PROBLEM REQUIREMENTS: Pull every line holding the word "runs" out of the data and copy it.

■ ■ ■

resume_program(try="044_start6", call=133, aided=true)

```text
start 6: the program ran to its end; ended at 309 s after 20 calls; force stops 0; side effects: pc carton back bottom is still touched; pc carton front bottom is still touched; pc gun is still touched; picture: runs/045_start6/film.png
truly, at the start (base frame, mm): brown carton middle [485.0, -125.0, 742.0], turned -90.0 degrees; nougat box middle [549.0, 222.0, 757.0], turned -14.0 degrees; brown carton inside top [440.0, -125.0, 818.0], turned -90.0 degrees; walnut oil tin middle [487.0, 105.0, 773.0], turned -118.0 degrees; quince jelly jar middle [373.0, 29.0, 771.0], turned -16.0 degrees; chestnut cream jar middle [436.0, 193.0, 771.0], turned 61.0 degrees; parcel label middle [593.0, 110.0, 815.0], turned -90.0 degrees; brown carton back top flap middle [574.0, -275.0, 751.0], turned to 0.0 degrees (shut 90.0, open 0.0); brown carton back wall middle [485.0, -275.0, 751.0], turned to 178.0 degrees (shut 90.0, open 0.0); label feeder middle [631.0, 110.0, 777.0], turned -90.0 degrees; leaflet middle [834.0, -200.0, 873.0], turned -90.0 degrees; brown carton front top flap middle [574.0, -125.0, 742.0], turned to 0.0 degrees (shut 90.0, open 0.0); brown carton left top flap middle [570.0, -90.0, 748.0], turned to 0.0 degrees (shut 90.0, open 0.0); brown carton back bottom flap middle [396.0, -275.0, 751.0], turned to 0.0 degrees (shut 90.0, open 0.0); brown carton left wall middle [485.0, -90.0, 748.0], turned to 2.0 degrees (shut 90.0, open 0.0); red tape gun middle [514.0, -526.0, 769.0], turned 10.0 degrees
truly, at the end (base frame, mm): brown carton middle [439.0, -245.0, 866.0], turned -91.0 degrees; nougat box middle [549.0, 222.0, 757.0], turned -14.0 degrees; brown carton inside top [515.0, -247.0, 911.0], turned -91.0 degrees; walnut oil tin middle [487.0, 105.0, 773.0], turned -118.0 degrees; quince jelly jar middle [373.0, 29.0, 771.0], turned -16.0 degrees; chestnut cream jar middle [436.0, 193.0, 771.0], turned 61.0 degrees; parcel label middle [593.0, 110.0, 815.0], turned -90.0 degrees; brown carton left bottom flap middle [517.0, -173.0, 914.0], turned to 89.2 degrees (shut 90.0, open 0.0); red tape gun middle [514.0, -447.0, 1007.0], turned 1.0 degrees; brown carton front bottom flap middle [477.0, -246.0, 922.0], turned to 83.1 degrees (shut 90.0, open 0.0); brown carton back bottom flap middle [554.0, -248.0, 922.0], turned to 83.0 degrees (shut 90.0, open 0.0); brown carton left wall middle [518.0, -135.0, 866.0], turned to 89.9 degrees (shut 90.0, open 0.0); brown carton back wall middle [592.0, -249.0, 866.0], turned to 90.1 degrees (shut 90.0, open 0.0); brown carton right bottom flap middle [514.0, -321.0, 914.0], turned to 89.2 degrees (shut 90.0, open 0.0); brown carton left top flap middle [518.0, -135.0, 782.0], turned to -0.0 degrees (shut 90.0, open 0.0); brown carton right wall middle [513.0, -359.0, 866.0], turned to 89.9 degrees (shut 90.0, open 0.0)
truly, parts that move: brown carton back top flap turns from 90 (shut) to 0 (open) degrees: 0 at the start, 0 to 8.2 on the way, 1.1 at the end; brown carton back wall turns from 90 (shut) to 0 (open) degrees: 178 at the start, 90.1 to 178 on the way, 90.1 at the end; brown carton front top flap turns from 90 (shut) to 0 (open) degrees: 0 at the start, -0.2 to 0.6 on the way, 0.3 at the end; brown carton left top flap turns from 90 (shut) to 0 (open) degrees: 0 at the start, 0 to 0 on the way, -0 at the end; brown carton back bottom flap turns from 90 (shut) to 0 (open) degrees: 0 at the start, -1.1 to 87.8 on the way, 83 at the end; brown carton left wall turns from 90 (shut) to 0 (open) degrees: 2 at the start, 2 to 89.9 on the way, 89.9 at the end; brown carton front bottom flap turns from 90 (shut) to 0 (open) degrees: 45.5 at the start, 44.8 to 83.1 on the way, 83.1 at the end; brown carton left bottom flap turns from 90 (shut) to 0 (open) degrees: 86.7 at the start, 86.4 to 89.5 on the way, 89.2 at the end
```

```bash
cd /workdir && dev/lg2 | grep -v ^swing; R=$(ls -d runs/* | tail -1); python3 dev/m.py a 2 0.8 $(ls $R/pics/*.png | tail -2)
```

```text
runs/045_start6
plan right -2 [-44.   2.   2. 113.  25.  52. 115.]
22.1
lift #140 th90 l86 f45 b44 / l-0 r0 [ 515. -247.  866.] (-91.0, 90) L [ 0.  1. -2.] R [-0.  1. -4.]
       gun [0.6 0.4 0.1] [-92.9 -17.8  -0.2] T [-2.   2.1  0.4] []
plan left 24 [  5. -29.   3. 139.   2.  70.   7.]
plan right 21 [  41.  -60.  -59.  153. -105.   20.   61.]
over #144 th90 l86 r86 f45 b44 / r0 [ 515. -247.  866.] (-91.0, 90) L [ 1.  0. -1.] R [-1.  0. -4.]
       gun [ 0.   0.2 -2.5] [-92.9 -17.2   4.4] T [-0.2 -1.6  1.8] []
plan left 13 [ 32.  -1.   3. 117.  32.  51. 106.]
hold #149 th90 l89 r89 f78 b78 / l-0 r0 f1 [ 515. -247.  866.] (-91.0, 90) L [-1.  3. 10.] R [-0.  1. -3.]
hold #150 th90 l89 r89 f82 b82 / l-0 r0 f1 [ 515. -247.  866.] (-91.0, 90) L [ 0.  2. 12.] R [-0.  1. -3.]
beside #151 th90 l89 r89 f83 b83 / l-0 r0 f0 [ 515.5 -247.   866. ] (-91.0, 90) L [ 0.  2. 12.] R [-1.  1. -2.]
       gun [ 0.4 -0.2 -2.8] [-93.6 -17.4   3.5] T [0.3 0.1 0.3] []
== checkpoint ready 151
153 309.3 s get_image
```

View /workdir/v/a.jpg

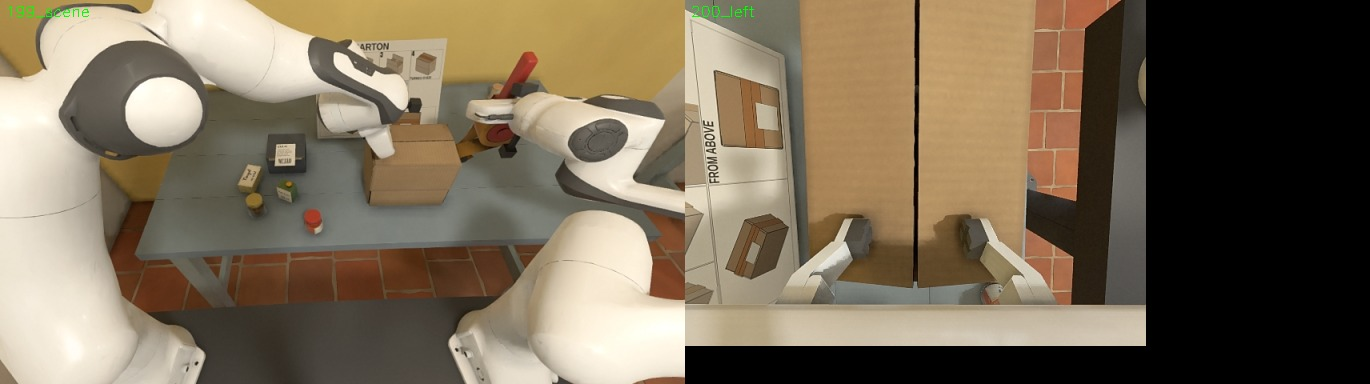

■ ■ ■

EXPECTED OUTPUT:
start 6: the program ran to its end; ended at 309 s after 20 calls; force stops 0; side effects: pc carton back bottom is still touched; pc carton front bottom is still touched; pc gun is still touched; picture: runs/045_start6/film.png
cd /workdir && dev/lg2 | grep -v ^swing; R=$(ls -d runs/* | tail -1); python3 dev/m.py a 2 0.8 $(ls $R/pics/*.png | tail -2)
runs/045_start6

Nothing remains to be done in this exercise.